Aside from the look being updated, are there any more substantive changes that are going to be made to the magazine itself?

We did those ahead of the redesign thinking it would be better for the people taking [it on]. It’s a big project to redesign a magazine, so we did an interim re-envisioning of the front of the book, adding a couple of columnists — Kimberlé Crenshaw and Adolph Reed — and a bunch of new recurring features, including Kate Wagner on architecture and design and John Patrick Leary on the politics of language. [We also introduced] this floating sort of feature called “Oligarch of the Month,” where we write profile plutocrats.

You’re coming up on the end of your first year at The New Republic.

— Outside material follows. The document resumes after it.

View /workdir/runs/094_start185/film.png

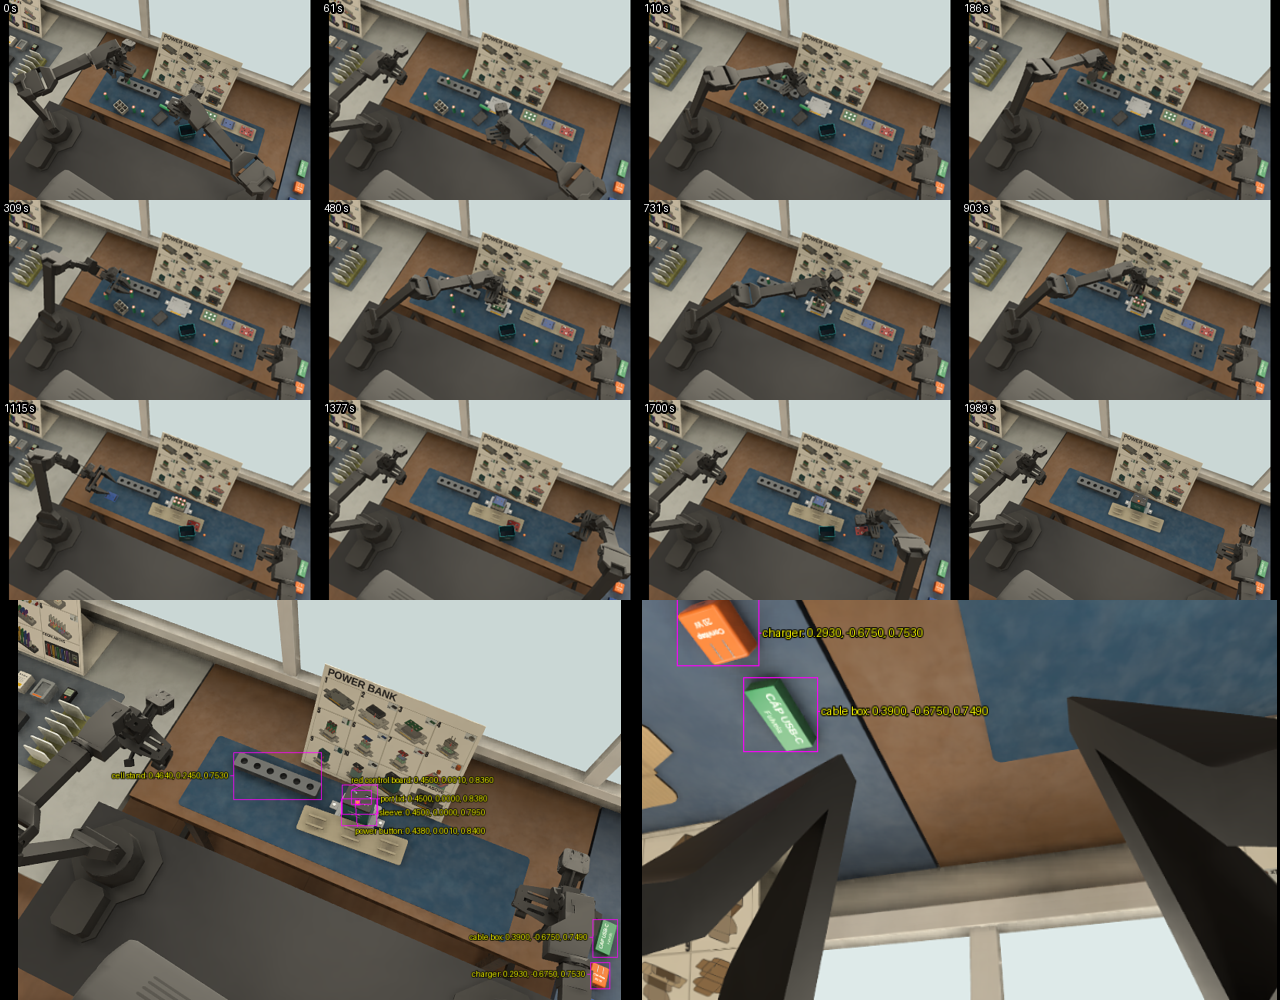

That is correct. I started last February, so it is a full year.

How has it been?

It’s been really good. We’re engaged fully with the national political debate, and who knows what’s happening in the Democratic primary season, but we’re trying to keep up. We have a bunch of new politics writers — Alex Pareene, Osita Nwanevu, Libby Watson, Nick Martin, and Melissa Gira Grant. We have a really top-notch team of writers covering national politics at a moment when national politics is the most urgent subject of the day. So I feel like we are sort of — I hate this expression, but, leaning in to The New Republic’s historic role as a forum for spirited liberal debates and political arguments as well as cultural criticism, which we’ve always excelled at. Laura Marsh, our literary editor, is doing a great job there. It’s been a very busy year, but a very productive one. And, of course, I could mention Walter Shapiro, who is our tireless, masterful campaign correspondent.

Are there any publications or places you have in mind when you think about this iteration of The New Republic?

Interestingly, I think mostly about, not your father’s New Republic, but your grandfather or great-grandfather’s New Republic.

Like the Walter Lippman-era New Republic?

Yeah, though I’d lean more toward Randolph Bourne and John Dewey, temperamentally — and Herbert Croly, of course, the original sort of intellectual founder of the magazine. I wind up quoting Herbert Croly a lot in my editor’s notes. What’s striking is the challenges that inspired Croly to write The Promise of American Life and launch TNR were things like the consolidation of industrial capitalism, and monopolies, and the question of mass immigration, and creating civic community in a mass culture that was growing at an exponential rate, and how a Jeffersonian model of liberalism could and could not rise to meet that challenge. With a lot of obvious caveats and updates, the same structural challenge holds true today. So I feel like we’re building on the magazine’s founding mission in a very direct way.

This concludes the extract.